A wise man will be master of his mind, a fool will be its slave.

By Publilius Syrus

Your music and people: A non-musician’s perspective

Your music and People by Derek Sivers

When the book was initially released, I wasn’t quite sure what value this book could provide to someone like myself because I’d no connection to music or playing music.

The book is designed to be referenced towards individual who are pursuing or are in contention of pursuing a career in music. Derek enlightens readers with his knowledge of business and psychology, which I found to be an advantage even to a non-musician like myself.

His mini-chapters as I like to call it breaks down the rhythm of the book and the insights are ever so different from the previous or next chapter.


  1. This is my summary and interpretation of the book, in the hopes that people are encouraged to reach out and read this book for themselves.
  2. My bias perception will be different to others.
  3. I’ll be highlighting some of the influential points from this book.
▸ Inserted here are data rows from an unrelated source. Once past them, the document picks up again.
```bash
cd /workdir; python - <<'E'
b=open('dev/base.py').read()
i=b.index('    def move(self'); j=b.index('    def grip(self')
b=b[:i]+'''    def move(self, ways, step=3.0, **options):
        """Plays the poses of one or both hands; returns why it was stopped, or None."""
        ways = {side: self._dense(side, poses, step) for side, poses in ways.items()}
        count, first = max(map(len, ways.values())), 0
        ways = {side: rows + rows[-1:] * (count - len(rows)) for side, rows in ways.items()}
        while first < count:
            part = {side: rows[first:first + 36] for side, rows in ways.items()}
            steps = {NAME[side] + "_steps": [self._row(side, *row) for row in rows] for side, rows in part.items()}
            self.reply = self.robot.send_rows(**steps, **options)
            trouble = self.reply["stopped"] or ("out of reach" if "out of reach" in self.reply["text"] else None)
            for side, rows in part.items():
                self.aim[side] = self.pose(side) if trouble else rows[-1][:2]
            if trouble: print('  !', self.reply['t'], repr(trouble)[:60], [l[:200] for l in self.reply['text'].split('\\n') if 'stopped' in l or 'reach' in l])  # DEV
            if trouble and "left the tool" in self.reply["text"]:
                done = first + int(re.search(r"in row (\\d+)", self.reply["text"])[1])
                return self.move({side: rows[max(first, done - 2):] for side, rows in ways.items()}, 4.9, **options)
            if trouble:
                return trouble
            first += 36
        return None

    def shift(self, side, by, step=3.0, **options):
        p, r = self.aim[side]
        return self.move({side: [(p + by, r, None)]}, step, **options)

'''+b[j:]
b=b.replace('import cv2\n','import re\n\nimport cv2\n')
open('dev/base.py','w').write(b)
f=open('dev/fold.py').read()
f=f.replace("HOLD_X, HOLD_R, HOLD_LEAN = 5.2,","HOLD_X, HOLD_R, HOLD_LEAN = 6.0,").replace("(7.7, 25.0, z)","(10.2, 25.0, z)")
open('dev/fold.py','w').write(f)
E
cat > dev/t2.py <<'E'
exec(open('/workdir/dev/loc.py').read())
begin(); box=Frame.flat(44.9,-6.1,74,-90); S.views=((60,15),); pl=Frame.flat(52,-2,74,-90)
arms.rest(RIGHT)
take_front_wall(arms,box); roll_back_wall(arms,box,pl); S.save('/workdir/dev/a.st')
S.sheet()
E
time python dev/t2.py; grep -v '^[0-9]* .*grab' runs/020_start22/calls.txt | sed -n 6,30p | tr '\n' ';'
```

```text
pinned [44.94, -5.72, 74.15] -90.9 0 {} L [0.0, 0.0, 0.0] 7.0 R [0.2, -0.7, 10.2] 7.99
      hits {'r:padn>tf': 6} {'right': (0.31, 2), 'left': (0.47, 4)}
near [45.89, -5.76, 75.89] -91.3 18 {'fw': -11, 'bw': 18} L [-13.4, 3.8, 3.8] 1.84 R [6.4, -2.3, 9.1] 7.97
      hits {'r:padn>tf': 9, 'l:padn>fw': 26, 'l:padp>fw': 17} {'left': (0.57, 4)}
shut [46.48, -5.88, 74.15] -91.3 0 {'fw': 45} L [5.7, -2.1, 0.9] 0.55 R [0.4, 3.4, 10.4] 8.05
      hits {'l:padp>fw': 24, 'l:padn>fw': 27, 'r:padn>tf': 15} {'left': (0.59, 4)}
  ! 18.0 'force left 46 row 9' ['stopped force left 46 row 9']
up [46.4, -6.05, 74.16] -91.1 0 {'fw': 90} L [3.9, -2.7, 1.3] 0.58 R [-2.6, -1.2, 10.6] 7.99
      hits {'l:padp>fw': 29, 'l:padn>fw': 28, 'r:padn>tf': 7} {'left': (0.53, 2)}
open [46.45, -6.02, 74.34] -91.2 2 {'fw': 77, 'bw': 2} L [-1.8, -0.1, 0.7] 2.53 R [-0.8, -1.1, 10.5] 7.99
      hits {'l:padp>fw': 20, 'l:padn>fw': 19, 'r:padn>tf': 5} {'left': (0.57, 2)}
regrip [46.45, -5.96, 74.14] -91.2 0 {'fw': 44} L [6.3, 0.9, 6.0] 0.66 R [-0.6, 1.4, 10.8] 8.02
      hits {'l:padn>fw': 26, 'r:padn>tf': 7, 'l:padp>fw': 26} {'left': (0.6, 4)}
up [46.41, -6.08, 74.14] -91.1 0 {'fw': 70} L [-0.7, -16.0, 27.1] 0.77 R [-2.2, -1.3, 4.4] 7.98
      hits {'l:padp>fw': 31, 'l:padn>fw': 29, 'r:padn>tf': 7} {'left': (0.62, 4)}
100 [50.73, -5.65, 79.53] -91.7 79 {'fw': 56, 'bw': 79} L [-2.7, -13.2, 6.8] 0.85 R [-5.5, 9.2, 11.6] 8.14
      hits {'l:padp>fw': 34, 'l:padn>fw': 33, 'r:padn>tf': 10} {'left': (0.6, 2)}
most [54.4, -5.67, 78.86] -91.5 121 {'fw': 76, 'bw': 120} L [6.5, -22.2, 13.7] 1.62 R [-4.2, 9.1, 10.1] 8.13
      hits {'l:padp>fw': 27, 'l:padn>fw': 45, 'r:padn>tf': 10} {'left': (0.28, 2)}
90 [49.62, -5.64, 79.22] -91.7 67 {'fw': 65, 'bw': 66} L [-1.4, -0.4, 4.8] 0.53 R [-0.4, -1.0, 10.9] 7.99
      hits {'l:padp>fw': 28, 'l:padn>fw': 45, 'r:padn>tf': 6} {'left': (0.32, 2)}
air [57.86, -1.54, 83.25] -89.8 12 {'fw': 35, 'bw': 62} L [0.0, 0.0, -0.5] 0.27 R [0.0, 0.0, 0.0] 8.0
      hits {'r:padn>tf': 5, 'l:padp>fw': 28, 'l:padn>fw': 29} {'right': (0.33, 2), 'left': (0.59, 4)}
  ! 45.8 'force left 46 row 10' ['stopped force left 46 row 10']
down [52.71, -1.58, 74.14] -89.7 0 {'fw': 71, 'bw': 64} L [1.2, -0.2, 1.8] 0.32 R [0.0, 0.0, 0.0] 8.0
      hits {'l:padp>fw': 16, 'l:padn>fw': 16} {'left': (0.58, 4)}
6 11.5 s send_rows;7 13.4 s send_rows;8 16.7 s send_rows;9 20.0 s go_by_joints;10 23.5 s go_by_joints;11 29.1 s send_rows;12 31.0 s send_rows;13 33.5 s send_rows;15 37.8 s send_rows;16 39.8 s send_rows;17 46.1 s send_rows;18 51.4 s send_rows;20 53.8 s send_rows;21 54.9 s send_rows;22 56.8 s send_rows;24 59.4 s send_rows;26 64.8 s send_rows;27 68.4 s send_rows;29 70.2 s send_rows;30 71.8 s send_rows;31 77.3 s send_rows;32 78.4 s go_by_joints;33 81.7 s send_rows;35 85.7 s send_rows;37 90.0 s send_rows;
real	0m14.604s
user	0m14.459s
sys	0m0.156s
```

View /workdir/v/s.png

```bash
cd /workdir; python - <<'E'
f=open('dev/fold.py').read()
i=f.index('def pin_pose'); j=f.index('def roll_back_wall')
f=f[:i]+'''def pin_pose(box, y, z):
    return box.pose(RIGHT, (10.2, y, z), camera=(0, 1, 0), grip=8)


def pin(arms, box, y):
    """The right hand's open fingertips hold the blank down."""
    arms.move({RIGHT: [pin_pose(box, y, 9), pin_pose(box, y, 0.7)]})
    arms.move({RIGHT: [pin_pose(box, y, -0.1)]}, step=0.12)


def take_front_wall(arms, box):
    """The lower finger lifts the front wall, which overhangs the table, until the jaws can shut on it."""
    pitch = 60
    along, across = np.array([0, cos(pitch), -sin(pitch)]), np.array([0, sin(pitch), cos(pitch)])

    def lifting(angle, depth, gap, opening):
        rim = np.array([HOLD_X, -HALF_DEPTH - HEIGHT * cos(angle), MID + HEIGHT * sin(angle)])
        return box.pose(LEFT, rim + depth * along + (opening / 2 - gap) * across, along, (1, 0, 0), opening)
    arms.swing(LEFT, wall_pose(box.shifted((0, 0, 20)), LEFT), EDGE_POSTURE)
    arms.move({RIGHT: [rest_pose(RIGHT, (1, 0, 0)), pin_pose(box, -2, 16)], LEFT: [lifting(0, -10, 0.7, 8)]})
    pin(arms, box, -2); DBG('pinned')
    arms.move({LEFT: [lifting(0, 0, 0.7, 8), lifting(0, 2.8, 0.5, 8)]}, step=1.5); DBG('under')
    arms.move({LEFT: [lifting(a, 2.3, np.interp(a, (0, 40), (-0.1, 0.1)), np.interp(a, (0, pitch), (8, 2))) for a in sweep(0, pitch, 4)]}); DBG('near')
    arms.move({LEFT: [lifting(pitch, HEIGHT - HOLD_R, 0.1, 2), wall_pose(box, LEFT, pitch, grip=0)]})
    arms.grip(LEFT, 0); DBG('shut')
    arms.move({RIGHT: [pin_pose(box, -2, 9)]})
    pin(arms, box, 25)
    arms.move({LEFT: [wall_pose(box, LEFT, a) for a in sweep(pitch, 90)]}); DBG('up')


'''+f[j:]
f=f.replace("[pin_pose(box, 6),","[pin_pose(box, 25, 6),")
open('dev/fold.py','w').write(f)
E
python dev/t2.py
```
Any errors or omissions are my own.

Restrictions are subjective

Restriction – the connotation associated with this word is seen as:

i. a means to limit something from happening.


ii. a parameter set in place to narrow down our choices in avoiding decision fatigue.

We are defaulted into thinking the basis of restriction limits us from accomplishing our goals. But, that’s where Derek suggested implementing restriction is a means of establishing a parameter that is used to assist us in limiting juggling between options.

Creative freedom can be achieved by setting restrictions. For instance, if an artist is to create a painting from a selection of paints, he’s confounded by the thought which primary colour to use. However, by placing restrictions in his path with a single colour let’s say, the colour blue is to be used as a primary colour. The artist can avoid decision fatigue and begin his process of creativity.

The ladder of success

Success is a process. The book expresses multiple ideas that I view as a recipe to climb the ladder of success.

  1. Giving gifts to those that are under-appreciated – the ability to make a small gesture has tremendous value, this brings about appreciation and gratitude one notices and will be remembered for the longest time.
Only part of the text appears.